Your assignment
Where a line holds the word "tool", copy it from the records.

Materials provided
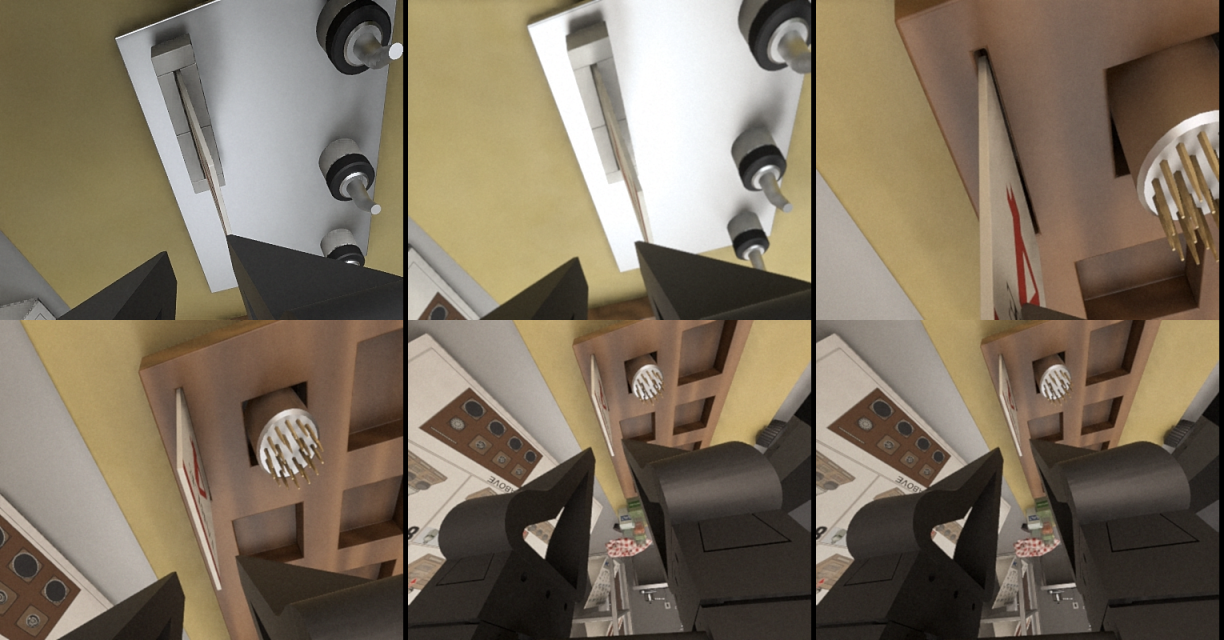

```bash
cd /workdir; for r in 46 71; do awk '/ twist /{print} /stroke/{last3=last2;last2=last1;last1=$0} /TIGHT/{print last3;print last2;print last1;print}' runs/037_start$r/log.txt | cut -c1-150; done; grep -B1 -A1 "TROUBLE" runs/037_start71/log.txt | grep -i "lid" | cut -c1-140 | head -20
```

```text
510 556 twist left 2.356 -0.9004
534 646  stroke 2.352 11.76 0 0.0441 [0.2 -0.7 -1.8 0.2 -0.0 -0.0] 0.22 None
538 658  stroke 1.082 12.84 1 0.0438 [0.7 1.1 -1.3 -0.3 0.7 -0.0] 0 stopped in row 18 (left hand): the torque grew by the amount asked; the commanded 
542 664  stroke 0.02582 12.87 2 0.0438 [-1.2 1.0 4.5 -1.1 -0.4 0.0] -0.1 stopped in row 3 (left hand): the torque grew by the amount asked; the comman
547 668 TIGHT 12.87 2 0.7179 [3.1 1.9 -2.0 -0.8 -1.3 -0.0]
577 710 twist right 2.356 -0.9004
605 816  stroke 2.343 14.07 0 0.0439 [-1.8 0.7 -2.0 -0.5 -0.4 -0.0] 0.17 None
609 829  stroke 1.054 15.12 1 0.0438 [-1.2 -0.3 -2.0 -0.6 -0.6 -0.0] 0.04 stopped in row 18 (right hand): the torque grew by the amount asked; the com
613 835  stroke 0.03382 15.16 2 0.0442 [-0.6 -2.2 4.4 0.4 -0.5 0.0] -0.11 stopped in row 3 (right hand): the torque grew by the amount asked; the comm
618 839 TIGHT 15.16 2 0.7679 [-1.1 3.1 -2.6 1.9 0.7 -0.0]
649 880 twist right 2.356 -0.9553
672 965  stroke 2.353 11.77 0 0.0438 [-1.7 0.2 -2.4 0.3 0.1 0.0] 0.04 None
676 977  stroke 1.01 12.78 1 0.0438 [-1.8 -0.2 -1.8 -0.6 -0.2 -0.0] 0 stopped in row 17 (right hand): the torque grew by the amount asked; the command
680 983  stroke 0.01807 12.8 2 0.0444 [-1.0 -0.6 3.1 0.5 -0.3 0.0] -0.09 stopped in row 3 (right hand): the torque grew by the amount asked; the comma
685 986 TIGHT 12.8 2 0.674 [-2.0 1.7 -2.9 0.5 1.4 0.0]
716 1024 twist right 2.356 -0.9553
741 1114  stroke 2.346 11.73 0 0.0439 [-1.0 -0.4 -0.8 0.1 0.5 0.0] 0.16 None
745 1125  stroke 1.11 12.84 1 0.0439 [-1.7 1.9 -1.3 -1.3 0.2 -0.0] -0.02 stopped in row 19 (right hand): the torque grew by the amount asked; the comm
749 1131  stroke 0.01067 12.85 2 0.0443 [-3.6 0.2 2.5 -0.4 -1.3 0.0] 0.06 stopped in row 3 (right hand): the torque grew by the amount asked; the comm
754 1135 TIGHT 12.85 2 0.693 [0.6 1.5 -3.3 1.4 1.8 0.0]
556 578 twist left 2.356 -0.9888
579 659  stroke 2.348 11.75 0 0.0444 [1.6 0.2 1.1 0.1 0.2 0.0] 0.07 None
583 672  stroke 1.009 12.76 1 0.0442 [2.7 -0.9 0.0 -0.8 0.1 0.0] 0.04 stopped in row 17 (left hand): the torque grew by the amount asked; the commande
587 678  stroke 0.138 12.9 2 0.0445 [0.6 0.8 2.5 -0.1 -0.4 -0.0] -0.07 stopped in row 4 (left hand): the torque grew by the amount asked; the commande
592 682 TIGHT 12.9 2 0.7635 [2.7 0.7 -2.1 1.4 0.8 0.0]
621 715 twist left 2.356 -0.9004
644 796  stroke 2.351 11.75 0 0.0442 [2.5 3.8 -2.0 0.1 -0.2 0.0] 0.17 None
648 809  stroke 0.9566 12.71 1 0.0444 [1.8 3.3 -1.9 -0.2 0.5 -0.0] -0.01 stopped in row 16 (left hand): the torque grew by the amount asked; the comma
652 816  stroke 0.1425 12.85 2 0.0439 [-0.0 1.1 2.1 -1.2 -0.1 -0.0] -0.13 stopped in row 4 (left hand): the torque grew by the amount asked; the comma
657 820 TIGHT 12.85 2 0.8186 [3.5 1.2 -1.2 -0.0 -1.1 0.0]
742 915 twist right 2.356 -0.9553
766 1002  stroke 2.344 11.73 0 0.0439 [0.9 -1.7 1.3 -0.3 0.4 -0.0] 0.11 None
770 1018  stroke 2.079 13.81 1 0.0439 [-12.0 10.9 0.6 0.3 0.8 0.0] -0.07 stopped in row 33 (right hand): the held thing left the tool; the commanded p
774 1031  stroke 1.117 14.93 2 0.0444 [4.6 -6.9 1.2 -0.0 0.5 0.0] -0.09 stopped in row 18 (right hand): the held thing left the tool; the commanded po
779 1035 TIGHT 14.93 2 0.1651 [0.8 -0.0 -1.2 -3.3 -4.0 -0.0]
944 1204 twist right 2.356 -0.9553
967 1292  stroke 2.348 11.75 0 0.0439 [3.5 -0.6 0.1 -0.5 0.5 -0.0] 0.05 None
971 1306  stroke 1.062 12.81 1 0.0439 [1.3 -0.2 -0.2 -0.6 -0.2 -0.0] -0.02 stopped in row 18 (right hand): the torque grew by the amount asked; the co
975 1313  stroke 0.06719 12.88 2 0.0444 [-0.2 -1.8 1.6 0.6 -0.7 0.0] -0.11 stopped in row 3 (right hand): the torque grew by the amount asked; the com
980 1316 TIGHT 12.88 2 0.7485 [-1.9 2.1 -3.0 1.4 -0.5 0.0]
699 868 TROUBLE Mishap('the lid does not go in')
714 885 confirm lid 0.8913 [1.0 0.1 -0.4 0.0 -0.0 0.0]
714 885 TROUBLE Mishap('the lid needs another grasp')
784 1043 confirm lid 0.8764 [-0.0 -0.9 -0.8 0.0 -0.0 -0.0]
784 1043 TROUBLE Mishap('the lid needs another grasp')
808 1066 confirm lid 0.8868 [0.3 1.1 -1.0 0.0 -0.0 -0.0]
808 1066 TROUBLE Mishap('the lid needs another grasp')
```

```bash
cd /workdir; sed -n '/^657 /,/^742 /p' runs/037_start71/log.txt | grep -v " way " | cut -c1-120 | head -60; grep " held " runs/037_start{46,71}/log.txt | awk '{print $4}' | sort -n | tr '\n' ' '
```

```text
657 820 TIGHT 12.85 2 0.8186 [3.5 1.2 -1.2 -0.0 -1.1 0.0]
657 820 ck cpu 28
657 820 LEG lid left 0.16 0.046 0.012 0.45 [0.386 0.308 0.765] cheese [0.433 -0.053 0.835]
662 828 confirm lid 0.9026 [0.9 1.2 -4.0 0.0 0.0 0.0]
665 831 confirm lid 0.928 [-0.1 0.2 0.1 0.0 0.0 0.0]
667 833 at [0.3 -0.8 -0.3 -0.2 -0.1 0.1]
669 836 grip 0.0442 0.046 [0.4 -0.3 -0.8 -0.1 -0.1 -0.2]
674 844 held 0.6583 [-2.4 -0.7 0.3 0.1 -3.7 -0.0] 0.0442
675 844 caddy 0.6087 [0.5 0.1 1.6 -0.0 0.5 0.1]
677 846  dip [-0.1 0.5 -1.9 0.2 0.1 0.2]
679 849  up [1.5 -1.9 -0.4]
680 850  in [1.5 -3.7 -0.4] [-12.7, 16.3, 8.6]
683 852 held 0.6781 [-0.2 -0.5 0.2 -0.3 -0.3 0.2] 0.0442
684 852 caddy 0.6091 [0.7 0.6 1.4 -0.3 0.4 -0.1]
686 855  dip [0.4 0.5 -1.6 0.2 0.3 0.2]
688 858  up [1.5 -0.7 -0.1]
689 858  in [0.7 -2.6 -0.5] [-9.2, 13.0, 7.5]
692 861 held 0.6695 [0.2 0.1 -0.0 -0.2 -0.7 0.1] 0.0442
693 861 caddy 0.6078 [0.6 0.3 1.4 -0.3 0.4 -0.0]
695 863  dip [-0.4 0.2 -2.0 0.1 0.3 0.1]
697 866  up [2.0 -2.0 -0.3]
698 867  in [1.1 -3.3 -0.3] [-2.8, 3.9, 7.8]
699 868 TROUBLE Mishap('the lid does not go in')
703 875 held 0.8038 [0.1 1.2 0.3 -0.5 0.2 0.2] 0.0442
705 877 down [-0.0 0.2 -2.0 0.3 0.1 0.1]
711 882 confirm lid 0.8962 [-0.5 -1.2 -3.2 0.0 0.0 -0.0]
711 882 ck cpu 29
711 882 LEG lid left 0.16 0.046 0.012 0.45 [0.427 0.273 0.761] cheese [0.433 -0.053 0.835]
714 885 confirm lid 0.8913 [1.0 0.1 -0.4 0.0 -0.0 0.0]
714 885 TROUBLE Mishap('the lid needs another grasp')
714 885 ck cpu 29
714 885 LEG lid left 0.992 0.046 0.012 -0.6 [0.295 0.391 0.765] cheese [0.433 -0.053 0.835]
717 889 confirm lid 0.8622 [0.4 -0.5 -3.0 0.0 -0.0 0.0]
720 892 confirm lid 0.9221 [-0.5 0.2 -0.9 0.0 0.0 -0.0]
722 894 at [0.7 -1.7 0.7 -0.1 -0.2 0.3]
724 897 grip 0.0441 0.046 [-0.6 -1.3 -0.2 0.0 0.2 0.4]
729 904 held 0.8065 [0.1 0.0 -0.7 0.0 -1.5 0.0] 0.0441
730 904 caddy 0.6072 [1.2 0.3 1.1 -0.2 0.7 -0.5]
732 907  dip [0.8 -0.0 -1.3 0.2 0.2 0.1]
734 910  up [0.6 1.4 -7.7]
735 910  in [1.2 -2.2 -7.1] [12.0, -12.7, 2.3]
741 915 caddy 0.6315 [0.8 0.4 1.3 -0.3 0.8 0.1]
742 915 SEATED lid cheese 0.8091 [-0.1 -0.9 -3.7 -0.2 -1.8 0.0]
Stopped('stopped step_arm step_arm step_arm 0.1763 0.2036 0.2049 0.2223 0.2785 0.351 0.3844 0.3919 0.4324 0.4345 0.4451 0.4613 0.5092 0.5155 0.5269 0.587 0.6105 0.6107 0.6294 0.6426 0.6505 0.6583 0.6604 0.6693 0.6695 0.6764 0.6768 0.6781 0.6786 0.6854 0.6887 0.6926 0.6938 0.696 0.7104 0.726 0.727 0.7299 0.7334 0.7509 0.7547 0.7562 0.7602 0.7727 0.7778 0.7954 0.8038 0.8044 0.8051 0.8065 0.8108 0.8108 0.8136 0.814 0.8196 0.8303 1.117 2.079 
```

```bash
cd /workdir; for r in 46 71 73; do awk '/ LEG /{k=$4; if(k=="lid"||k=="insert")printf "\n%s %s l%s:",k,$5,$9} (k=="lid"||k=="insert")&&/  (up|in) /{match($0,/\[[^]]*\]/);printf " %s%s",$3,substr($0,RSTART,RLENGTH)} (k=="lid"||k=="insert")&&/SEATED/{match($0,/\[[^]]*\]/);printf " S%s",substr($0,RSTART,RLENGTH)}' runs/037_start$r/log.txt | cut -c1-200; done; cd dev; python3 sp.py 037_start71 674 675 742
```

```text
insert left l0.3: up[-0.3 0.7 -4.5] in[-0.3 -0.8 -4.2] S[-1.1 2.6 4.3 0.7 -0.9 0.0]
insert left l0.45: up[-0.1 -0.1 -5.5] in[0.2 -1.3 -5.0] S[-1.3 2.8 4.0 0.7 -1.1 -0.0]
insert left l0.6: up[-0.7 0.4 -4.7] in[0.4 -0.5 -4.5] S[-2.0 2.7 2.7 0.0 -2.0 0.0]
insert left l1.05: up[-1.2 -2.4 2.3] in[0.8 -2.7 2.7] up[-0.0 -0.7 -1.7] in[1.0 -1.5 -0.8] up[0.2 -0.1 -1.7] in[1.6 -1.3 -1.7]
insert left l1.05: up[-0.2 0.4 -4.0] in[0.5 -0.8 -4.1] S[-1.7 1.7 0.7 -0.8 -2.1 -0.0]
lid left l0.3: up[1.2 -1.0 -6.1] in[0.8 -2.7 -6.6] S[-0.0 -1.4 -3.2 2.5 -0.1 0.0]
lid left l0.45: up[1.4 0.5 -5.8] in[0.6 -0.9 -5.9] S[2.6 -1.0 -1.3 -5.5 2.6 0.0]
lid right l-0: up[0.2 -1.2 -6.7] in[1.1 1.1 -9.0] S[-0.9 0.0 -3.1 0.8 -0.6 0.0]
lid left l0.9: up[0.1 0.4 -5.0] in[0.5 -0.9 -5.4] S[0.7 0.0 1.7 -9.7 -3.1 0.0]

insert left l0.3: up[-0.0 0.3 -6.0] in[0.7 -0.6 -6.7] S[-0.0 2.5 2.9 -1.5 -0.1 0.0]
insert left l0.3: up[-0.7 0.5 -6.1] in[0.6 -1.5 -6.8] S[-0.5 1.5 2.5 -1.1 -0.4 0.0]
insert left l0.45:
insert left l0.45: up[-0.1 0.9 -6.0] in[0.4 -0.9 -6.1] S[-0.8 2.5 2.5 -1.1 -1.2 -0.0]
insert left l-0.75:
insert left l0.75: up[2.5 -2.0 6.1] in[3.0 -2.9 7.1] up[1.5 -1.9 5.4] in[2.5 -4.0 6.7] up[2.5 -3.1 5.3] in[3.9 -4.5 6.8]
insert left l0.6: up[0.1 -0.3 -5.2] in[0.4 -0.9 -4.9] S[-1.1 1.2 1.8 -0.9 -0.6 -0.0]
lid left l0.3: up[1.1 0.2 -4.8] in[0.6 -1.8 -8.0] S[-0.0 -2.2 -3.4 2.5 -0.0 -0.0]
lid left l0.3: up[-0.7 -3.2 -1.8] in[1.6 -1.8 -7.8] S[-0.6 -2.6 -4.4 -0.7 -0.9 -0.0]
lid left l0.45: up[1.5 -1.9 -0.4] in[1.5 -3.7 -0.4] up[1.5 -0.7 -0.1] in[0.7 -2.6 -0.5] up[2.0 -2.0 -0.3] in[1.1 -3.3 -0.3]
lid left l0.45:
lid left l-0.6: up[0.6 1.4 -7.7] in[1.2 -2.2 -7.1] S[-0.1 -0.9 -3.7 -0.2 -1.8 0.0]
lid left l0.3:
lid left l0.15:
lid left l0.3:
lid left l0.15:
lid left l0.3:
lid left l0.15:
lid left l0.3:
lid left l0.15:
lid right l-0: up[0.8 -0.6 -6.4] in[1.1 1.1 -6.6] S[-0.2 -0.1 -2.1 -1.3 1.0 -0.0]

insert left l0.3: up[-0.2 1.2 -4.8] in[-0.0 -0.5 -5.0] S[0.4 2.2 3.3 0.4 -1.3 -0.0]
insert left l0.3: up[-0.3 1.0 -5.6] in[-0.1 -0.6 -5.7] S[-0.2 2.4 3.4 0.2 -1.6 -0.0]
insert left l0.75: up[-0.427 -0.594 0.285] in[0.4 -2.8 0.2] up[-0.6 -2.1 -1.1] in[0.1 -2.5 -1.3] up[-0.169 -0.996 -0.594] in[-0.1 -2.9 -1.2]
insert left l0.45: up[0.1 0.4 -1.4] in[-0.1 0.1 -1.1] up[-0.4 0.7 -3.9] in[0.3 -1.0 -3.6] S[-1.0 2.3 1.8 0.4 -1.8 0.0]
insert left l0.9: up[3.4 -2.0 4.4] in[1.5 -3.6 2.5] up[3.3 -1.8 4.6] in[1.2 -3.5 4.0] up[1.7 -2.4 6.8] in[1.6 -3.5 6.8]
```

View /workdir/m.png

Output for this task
770 1018  stroke 2.079 13.81 1 0.0439 [-12.0 10.9 0.6 0.3 0.8 0.0] -0.07 stopped in row 33 (right hand): the held thing left the tool; the commanded p
774 1031  stroke 1.117 14.93 2 0.0444 [4.6 -6.9 1.2 -0.0 0.5 0.0] -0.09 stopped in row 18 (right hand): the held thing left the tool; the commanded po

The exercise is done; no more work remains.